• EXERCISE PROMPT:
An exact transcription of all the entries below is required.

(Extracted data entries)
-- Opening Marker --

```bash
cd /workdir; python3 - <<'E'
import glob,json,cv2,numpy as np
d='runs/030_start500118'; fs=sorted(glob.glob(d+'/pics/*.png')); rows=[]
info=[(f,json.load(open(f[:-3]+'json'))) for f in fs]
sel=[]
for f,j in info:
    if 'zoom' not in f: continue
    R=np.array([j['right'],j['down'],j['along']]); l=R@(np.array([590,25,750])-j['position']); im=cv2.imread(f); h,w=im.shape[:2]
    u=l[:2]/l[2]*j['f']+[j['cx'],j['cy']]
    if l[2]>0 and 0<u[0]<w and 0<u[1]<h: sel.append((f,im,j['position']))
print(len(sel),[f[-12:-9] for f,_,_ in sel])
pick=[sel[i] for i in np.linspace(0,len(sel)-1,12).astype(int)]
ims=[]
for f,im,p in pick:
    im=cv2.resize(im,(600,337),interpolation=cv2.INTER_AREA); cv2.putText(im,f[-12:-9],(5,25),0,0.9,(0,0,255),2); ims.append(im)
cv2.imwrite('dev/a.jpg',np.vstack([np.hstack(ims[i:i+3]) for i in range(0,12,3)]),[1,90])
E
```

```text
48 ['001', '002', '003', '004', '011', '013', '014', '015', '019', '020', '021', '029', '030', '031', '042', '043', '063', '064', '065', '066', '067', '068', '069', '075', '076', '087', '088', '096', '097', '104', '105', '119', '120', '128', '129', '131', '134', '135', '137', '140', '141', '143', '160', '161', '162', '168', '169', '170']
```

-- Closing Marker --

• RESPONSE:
```bash
cd /workdir; python3 - <<'E'
import glob,json,cv2,numpy as np
d='runs/030_start500118'; fs=sorted(glob.glob(d+'/pics/*.png')); rows=[]
info=[(f,json.load(open(f[:-3]+'json'))) for f in fs]
sel=[]
for f,j in info:
    if 'zoom' not in f: continue
    R=np.array([j['right'],j['down'],j['along']]); l=R@(np.array([590,25,750])-j['position']); im=cv2.imread(f); h,w=im.shape[:2]
    u=l[:2]/l[2]*j['f']+[j['cx'],j['cy']]
    if l[2]>0 and 0<u[0]<w and 0<u[1]<h: sel.append((f,im,j['position']))
print(len(sel),[f[-12:-9] for f,_,_ in sel])
pick=[sel[i] for i in np.linspace(0,len(sel)-1,12).astype(int)]
ims=[]
for f,im,p in pick:
    im=cv2.resize(im,(600,337),interpolation=cv2.INTER_AREA); cv2.putText(im,f[-12:-9],(5,25),0,0.9,(0,0,255),2); ims.append(im)
cv2.imwrite('dev/a.jpg',np.vstack([np.hstack(ims[i:i+3]) for i in range(0,12,3)]),[1,90])
E
```

```text
48 ['001', '002', '003', '004', '011', '013', '014', '015', '019', '020', '021', '029', '030', '031', '042', '043', '063', '064', '065', '066', '067', '068', '069', '075', '076', '087', '088', '096', '097', '104', '105', '119', '120', '128', '129', '131', '134', '135', '137', '140', '141', '143', '160', '161', '162', '168', '169', '170']
```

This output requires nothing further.